Риго в недоумении взглянул но собеседника.

— Что это за урод? — спросил он. — Собака, что ли?

— Собаку можно было бы отравить, — спокойно ответил Макензи, — если бы это была собака или четвероногое животное, то я не стал бы и разговаривать долго. Но то существо, о котором в данном случае идет речь, следит за камерой вашего хозяина внимательнее, чем самый лучший сторожевой пес.
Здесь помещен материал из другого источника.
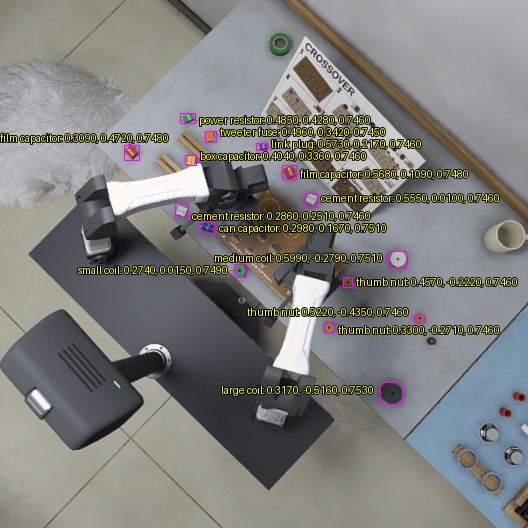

— Черт возьми, кто ж это такой?

— Это шут.

— Шут? Ничего не понимаю.

— Извольте, я объясню яснее: это придворный шут герцога. Неужели вы не знаете горбатого Фаризанта, который всегда был врагом вашего хозяина? К сожалению, граф Батьяни не обращал на него должного внимания. Этот самый Фаризант и навлек на графа немилость герцога. Он сам следит за тем, чтобы пленник не мог скрыться, причем герцог, вероятно, знает об этом; на это указывает то обстоятельство, что у шута имеется собственный ключ от камеры.

— Черт возьми! Это расстраивает весь план.
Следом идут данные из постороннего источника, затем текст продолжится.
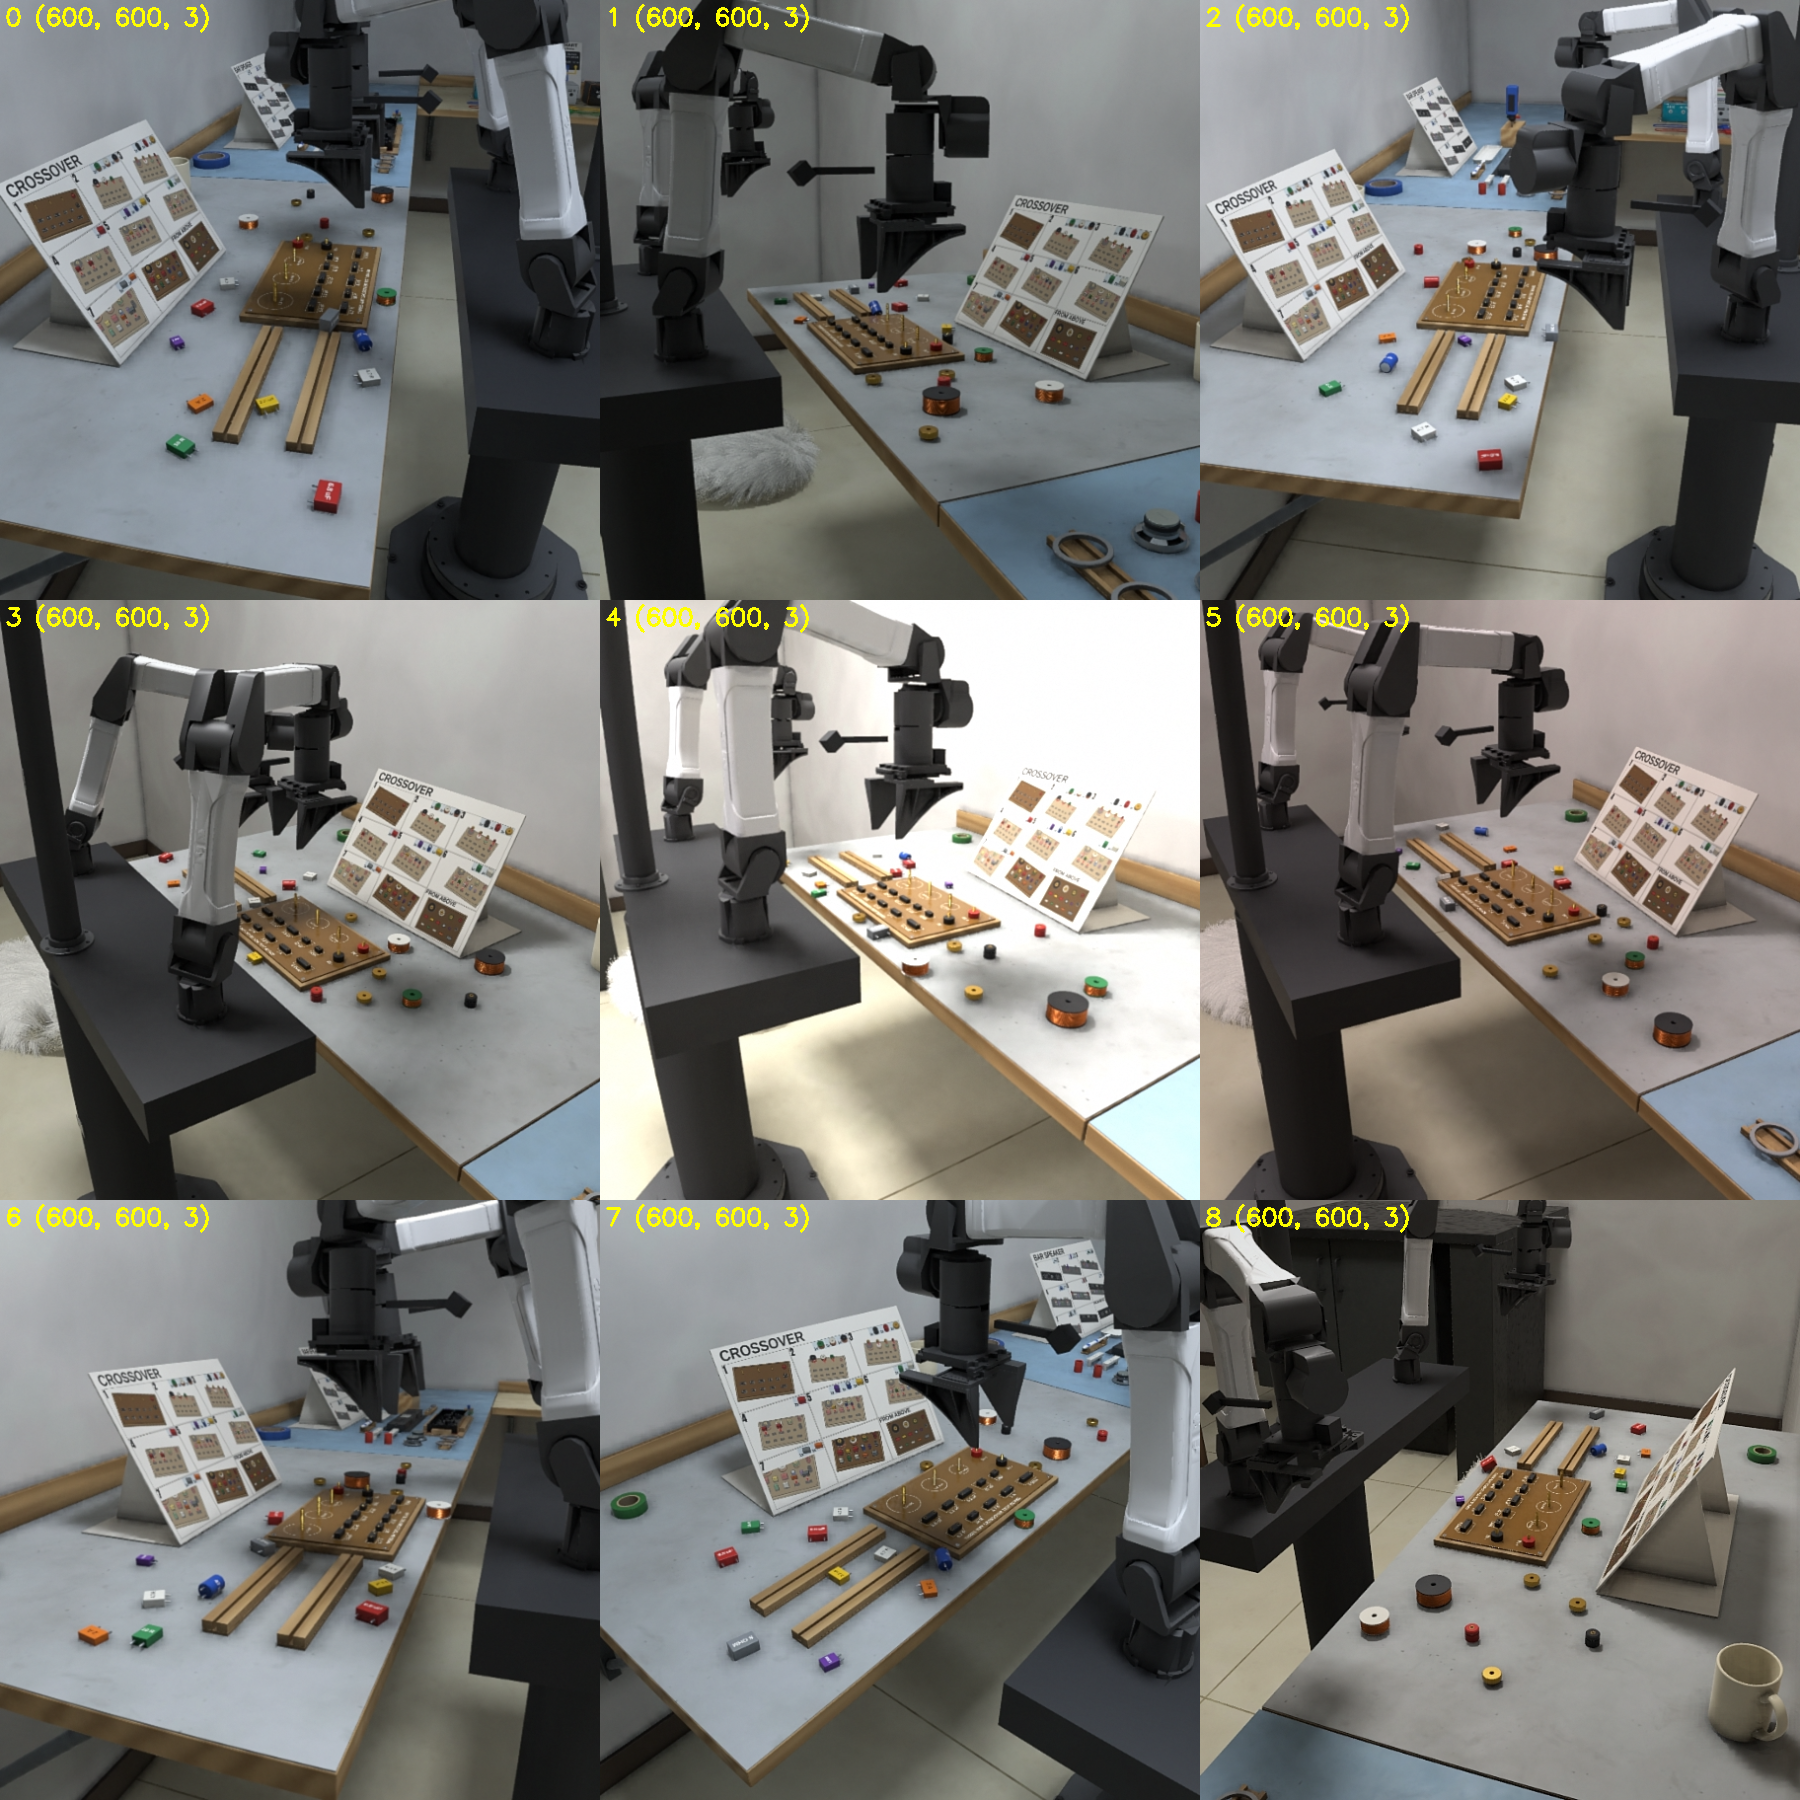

— Напротив, — спокойно возразил Макензи, — это служит ручательством его успеха. Дело в том, что ключ, которым Фаризант открывает дверь камеры, окажет ту же услугу и нам.

— Значит, мы отнимем у него этот ключ? — воскликнул Риго. — Теперь я понимаю, в чем дело. Мы выждем удобный случай, поймаем горбатого Фаризанта, укокошим его и отберем у него ключ.

— Милейший мой, — сказал Макензи с насмешливой усмешкой, — вы, быть может, прекрасный камердинер, но создавать планы вы не мастер. Неужели вы думаете, что Фаризант на самом деле шут? Смею вас уверить, он настолько хитер и лукав, что не попадется легко на удочку.

— Но каким же образом вы хотите завладеть ключом?

— Мы отберем его не у Фаризанта, а у другого человека.

— Как у другого? — изумился Риго. — Как можно взять ключ у другого, раз Фаризант носит его при себе и, вероятно, не выпускает из рук?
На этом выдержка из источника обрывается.